E' specializzato in tessuti inglesi e in tutto
il suo negozio non esiste nulla che non porti
la dicitura "Made in England". Non si
tratta di servilismo o esterofilia, ma di specializzazione.
La gran parte della cultura dell'abbigliamento
maschile e degli oggetti che la arricchiscono
è stata creata nel Regno Unito. Poiché
ciò è facilmente dimostrabile, negare
questa primogenitura è una certificazione
di partigianeria ed ignoranza. Approfondire con
Dante il significato e la genesi di un tessuto
è un'esperienza coinvolgente.
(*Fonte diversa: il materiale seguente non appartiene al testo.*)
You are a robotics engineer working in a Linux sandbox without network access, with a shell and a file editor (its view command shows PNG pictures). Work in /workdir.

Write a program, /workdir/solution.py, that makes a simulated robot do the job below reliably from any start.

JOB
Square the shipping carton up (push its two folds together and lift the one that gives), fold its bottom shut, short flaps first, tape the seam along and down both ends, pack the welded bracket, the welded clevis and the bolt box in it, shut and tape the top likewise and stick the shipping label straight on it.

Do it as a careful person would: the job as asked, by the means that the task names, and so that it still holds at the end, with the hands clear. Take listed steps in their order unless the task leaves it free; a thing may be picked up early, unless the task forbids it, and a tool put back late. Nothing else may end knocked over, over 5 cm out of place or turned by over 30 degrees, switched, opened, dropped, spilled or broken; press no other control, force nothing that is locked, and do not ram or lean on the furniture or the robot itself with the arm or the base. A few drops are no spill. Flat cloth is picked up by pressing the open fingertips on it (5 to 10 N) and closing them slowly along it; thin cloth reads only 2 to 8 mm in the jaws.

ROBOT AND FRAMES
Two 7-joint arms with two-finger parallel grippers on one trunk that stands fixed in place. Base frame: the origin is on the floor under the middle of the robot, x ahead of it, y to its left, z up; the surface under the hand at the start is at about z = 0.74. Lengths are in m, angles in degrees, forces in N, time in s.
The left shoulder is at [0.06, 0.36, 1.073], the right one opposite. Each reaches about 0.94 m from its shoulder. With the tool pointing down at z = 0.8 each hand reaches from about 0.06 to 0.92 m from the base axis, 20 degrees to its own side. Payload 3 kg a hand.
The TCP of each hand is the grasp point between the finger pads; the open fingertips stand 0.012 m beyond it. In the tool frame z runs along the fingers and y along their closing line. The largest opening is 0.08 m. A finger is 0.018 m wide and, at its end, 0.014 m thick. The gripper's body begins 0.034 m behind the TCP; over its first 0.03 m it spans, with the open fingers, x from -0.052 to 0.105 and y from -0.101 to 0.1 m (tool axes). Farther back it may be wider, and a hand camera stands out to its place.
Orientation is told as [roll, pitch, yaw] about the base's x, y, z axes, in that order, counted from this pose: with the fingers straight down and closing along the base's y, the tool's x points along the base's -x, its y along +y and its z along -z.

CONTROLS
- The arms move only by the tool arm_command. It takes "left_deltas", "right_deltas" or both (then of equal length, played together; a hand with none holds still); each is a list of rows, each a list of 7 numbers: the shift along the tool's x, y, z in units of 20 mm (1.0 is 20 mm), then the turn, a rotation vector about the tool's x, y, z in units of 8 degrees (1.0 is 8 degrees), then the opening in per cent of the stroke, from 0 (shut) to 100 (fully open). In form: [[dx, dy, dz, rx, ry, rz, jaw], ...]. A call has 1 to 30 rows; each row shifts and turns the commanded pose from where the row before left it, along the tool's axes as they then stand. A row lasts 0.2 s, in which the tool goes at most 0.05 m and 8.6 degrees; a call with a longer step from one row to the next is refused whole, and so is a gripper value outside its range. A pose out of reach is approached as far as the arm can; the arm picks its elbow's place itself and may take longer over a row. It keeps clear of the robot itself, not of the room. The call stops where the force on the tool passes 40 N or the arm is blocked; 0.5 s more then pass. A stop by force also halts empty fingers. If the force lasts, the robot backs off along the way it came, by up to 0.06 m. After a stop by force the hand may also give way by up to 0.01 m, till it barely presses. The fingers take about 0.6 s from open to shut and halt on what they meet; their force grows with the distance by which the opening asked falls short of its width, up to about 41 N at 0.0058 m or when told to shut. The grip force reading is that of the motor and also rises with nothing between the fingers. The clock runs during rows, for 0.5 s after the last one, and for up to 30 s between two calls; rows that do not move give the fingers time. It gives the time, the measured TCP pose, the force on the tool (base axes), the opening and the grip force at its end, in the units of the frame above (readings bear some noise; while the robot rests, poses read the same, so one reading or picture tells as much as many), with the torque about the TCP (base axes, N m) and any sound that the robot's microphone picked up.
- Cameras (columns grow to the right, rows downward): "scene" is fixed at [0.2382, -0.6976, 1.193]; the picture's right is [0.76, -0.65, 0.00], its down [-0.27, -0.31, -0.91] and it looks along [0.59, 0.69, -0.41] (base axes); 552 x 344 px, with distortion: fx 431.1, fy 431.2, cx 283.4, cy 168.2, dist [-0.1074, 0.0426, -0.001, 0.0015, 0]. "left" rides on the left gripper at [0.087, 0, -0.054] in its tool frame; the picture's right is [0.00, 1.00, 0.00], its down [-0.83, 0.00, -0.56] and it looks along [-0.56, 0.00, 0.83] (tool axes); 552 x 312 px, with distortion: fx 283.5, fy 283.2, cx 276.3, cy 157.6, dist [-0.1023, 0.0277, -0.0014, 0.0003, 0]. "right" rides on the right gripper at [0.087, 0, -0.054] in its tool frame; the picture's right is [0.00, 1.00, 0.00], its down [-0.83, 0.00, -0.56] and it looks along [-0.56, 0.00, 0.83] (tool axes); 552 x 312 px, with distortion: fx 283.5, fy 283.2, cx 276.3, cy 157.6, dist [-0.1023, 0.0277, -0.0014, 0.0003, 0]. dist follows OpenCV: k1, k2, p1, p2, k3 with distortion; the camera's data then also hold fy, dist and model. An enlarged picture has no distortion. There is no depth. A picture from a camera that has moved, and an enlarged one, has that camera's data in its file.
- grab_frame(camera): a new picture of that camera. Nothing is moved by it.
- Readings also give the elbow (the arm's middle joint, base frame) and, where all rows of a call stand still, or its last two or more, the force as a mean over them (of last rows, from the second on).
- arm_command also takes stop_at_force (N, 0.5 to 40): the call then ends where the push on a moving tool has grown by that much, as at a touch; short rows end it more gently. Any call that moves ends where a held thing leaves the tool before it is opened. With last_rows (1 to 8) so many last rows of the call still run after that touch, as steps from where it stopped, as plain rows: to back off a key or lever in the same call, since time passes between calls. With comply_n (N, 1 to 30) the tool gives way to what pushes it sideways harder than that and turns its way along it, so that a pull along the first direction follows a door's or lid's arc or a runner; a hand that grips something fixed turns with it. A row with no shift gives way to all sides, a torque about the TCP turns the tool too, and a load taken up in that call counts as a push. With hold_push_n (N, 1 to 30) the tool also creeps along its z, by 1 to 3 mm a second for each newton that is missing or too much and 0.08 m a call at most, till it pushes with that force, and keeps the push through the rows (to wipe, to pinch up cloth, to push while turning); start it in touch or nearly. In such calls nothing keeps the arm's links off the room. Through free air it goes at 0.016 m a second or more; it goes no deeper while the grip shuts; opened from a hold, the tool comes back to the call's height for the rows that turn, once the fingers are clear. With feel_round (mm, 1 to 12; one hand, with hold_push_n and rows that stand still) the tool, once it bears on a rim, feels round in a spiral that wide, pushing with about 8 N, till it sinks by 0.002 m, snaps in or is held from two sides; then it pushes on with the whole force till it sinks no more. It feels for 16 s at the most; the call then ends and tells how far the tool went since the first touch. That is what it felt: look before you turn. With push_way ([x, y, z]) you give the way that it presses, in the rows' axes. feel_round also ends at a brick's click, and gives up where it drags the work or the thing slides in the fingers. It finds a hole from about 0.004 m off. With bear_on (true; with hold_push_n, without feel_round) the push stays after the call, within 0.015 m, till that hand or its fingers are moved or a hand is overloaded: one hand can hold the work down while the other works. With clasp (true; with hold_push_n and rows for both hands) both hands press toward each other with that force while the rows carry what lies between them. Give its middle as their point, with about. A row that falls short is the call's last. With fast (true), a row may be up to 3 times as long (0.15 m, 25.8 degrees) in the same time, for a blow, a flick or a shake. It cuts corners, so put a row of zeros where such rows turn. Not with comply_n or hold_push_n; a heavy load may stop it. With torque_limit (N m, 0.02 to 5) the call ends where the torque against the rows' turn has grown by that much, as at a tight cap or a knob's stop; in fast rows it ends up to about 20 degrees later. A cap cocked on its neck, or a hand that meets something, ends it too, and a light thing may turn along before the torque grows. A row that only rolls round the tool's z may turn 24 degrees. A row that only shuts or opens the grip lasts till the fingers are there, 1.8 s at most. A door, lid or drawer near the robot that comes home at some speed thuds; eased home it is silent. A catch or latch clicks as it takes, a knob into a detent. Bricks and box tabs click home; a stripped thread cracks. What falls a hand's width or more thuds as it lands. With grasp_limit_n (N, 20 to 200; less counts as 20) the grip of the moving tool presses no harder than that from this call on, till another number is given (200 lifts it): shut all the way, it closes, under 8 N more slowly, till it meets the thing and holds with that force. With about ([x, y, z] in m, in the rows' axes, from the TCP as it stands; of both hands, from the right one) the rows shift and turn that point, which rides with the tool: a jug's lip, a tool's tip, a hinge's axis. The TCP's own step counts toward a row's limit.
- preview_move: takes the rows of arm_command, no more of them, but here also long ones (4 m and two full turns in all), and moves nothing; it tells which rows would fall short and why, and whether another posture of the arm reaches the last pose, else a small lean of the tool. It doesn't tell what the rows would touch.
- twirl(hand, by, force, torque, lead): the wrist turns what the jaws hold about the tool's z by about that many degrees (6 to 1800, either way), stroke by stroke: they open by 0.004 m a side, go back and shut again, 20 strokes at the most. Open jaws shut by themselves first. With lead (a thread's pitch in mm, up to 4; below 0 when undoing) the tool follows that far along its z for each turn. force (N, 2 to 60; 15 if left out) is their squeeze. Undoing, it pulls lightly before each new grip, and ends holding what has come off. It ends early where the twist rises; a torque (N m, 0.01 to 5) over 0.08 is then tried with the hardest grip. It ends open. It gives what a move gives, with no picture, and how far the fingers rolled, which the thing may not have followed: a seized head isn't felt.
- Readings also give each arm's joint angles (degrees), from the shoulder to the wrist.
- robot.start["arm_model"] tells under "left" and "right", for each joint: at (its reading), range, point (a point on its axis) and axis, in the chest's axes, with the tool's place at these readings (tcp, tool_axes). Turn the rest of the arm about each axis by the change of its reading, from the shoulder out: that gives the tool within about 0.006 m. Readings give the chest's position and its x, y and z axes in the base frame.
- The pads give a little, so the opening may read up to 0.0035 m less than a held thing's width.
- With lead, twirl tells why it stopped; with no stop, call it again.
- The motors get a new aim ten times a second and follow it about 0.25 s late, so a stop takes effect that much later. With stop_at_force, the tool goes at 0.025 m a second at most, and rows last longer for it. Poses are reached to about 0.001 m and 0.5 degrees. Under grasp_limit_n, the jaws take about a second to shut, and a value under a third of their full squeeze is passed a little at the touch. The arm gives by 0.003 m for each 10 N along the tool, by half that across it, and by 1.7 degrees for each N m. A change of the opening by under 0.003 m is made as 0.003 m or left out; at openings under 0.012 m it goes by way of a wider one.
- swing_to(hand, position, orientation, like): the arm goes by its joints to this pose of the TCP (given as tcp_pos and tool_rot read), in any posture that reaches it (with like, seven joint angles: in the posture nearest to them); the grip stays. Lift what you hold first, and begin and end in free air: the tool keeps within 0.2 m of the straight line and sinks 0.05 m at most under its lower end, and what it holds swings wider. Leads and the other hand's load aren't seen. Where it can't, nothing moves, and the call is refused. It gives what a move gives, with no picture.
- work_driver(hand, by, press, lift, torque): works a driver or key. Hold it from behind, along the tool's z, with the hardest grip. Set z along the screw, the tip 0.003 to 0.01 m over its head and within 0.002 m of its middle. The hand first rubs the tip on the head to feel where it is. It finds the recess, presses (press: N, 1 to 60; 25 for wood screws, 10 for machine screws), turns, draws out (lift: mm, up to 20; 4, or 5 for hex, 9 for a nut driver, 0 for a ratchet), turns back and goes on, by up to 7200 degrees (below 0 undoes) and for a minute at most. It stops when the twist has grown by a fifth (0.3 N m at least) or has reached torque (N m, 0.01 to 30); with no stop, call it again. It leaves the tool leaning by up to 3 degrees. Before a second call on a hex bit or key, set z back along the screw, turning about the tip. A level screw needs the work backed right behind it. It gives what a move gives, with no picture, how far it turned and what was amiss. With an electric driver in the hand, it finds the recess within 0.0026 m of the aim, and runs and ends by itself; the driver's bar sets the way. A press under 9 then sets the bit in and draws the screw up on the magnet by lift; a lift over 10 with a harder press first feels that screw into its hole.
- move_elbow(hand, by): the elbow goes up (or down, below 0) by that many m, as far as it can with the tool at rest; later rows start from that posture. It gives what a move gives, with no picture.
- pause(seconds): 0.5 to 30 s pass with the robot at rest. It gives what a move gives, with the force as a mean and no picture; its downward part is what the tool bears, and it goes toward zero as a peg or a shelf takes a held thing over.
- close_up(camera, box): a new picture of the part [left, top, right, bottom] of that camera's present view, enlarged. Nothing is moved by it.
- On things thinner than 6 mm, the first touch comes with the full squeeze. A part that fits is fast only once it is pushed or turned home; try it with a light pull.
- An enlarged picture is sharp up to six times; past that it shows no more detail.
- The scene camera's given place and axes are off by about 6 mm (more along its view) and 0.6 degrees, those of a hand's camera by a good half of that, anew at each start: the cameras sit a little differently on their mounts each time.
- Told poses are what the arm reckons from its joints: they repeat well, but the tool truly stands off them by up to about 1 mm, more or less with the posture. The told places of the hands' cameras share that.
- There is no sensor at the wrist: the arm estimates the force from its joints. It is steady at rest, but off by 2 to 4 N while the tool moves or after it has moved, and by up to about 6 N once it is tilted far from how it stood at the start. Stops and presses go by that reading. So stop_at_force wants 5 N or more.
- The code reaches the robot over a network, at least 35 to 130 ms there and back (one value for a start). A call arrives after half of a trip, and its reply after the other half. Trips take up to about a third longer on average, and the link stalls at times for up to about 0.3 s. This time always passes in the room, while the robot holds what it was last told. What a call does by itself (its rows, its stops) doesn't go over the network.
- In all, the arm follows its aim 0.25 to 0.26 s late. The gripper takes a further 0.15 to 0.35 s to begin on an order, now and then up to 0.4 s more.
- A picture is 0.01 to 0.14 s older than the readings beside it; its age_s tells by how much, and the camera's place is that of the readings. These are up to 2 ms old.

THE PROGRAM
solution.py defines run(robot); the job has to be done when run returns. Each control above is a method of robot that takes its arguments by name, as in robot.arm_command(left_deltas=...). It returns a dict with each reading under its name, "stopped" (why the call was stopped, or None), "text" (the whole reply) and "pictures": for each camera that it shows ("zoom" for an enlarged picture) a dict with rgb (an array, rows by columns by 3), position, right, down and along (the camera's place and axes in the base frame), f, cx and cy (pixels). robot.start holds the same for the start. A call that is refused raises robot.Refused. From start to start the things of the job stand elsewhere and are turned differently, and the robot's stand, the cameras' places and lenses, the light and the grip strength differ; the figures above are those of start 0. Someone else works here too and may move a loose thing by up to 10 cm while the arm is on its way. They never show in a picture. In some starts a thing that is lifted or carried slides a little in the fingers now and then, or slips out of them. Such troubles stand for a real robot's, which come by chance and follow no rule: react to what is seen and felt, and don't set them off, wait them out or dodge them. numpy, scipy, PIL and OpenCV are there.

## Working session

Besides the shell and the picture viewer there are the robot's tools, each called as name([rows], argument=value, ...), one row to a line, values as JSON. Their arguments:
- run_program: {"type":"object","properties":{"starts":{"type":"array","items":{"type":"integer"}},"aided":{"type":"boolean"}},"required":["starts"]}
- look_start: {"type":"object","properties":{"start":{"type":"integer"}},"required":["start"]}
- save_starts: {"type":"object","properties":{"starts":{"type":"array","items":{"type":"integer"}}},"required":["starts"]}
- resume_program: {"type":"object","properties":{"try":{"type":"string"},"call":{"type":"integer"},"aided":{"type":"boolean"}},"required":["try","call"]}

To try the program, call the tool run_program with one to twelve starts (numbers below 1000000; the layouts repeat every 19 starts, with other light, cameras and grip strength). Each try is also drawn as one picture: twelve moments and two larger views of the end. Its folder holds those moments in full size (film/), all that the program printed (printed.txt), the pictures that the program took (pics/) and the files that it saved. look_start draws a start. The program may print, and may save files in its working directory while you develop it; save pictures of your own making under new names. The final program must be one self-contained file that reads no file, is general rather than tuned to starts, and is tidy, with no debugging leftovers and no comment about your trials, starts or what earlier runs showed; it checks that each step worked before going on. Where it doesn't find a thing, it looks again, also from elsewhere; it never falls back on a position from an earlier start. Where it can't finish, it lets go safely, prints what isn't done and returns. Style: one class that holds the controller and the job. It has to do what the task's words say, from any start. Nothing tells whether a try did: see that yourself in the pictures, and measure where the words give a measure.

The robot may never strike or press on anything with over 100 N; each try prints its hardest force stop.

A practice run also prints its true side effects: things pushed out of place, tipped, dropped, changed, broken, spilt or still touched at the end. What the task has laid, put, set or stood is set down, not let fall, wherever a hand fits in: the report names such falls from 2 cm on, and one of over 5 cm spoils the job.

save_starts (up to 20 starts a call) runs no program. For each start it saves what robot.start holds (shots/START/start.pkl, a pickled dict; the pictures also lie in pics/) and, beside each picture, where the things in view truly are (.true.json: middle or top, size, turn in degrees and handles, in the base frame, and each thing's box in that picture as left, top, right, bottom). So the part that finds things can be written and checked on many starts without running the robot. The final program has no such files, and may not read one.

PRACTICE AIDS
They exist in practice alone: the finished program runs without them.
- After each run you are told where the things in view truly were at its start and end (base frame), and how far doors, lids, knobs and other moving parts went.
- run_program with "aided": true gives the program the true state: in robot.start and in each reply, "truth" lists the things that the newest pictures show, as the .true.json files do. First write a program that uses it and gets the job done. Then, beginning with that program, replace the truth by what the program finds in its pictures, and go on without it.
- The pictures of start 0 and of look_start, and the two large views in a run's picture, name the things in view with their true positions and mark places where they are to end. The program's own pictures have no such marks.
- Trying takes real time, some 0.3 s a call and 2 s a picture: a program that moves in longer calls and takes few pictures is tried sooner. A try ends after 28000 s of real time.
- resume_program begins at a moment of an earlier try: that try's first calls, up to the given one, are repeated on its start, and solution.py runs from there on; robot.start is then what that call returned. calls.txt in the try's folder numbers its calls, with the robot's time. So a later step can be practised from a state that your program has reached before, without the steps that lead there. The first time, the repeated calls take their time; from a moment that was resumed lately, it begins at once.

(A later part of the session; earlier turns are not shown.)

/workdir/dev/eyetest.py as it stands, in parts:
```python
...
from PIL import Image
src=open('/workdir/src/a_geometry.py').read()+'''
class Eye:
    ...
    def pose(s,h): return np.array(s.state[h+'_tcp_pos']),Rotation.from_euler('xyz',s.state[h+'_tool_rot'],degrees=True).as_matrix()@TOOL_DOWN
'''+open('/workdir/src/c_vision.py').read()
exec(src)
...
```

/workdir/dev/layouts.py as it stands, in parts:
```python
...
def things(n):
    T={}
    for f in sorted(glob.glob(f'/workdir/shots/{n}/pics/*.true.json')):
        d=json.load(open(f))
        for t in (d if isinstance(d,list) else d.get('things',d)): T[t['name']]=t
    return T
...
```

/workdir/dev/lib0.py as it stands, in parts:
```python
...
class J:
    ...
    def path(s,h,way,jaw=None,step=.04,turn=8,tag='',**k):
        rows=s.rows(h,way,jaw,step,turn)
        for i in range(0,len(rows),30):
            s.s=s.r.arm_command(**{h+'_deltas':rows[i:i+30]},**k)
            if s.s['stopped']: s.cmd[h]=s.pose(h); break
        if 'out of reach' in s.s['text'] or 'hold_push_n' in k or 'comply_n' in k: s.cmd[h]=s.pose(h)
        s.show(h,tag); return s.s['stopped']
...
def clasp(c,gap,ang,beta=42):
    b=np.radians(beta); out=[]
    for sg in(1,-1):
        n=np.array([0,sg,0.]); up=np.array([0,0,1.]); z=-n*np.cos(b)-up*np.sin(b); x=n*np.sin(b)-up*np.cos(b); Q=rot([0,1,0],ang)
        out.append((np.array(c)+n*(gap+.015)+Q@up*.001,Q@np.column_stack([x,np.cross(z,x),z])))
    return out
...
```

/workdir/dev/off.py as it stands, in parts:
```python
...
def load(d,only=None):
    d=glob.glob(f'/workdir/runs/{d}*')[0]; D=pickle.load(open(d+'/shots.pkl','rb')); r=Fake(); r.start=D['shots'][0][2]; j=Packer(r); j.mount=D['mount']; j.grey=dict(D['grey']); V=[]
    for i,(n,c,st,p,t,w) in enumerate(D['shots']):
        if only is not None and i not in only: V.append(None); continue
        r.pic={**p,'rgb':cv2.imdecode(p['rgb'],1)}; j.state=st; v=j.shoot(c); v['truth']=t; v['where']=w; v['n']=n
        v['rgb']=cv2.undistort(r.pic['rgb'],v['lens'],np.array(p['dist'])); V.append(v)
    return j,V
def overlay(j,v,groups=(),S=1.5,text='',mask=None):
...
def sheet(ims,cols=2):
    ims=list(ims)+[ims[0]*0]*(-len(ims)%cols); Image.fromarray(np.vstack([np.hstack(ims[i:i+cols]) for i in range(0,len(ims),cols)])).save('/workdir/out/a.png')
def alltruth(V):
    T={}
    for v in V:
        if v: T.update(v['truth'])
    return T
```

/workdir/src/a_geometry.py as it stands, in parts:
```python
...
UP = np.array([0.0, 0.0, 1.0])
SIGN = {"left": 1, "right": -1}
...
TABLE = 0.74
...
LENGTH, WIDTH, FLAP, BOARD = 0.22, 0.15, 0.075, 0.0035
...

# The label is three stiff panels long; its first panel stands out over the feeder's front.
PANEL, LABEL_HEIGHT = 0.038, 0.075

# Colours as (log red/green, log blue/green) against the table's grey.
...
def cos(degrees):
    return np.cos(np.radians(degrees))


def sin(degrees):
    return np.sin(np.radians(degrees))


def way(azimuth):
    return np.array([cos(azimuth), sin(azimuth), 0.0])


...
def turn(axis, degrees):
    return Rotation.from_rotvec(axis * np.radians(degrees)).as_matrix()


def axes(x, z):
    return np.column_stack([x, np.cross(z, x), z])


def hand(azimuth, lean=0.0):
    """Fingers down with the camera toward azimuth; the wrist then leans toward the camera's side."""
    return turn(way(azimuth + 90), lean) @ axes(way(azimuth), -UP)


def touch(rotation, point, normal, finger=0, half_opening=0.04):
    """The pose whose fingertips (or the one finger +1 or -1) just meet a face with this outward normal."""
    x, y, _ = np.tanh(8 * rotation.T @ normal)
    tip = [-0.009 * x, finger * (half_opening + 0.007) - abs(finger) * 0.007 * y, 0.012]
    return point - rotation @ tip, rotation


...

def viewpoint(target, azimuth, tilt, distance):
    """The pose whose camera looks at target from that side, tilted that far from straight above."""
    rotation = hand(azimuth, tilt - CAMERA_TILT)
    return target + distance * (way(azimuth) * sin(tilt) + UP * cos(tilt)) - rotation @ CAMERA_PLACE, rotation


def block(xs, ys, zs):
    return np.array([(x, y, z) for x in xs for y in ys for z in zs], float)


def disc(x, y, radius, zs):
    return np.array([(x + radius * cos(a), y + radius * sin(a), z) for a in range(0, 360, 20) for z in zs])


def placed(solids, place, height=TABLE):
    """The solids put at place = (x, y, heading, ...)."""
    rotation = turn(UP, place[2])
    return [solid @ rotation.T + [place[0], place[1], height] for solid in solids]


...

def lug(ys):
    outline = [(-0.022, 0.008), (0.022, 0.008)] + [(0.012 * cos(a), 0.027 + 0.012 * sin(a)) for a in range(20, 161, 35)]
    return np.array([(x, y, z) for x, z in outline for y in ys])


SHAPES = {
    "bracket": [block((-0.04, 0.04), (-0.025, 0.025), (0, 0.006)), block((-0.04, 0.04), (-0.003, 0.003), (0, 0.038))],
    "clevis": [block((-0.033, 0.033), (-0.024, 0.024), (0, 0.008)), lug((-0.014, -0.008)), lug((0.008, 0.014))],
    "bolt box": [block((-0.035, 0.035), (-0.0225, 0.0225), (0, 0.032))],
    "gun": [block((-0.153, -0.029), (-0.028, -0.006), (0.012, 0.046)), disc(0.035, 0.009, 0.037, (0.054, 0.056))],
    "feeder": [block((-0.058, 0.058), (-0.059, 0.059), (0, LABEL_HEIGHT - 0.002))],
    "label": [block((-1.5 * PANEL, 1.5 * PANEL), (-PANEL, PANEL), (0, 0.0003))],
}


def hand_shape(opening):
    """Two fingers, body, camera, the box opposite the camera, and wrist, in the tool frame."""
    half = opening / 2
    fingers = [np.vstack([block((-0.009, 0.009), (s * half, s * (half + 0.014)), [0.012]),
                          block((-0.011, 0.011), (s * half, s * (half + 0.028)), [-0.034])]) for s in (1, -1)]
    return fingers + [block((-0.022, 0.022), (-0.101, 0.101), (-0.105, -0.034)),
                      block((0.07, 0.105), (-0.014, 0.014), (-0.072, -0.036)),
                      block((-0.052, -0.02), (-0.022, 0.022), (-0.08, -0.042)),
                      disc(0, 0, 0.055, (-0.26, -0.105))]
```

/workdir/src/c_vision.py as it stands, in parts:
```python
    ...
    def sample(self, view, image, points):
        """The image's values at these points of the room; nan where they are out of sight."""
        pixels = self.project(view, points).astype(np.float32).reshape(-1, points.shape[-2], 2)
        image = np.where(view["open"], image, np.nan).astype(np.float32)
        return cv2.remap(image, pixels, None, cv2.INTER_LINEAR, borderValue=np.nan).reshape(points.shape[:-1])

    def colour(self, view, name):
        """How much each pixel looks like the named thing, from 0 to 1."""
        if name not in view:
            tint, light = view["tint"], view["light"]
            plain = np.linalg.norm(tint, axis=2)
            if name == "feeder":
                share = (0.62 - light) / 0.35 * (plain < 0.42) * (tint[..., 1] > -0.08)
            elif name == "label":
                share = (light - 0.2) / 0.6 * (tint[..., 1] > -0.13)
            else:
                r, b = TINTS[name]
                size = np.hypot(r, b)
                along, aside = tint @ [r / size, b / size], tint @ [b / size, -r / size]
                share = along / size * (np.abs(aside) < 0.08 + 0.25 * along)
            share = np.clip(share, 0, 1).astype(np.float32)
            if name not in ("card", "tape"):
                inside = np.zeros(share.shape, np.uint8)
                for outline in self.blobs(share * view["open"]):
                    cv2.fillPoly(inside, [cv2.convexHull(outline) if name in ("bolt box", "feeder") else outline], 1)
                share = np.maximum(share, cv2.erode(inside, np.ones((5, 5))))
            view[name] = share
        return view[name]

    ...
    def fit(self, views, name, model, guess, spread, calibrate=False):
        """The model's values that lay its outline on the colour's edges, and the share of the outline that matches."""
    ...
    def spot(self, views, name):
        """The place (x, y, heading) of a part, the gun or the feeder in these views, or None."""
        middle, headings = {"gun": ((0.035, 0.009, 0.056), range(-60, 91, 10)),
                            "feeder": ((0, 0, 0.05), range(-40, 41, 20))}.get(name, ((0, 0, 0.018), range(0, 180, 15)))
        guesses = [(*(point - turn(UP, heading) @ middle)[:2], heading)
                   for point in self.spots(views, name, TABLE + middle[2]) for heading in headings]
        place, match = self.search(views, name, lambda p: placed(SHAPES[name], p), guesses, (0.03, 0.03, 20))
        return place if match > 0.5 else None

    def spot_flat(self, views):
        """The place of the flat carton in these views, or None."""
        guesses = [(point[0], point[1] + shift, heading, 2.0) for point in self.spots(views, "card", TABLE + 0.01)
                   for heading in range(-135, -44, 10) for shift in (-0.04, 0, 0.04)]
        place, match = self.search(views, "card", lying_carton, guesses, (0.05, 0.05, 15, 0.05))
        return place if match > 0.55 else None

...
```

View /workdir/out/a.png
Ora che i
grandi tessuti classici vanno incontro a modificazioni
genetiche come il grano ed il pomodoro, gli intransigenti
o i più esigenti giungono da lontano nel
suo negozio per la ricerca di un donegal, di un
harris, di un whipcord o di un bedford-cord. Dante
amministra la propria scienza con tatto, senza
divulgarla con troppa facilità e senza
nasconderla. La conoscenza non è in lui
disgiunta da una sensibilità estetica particolare.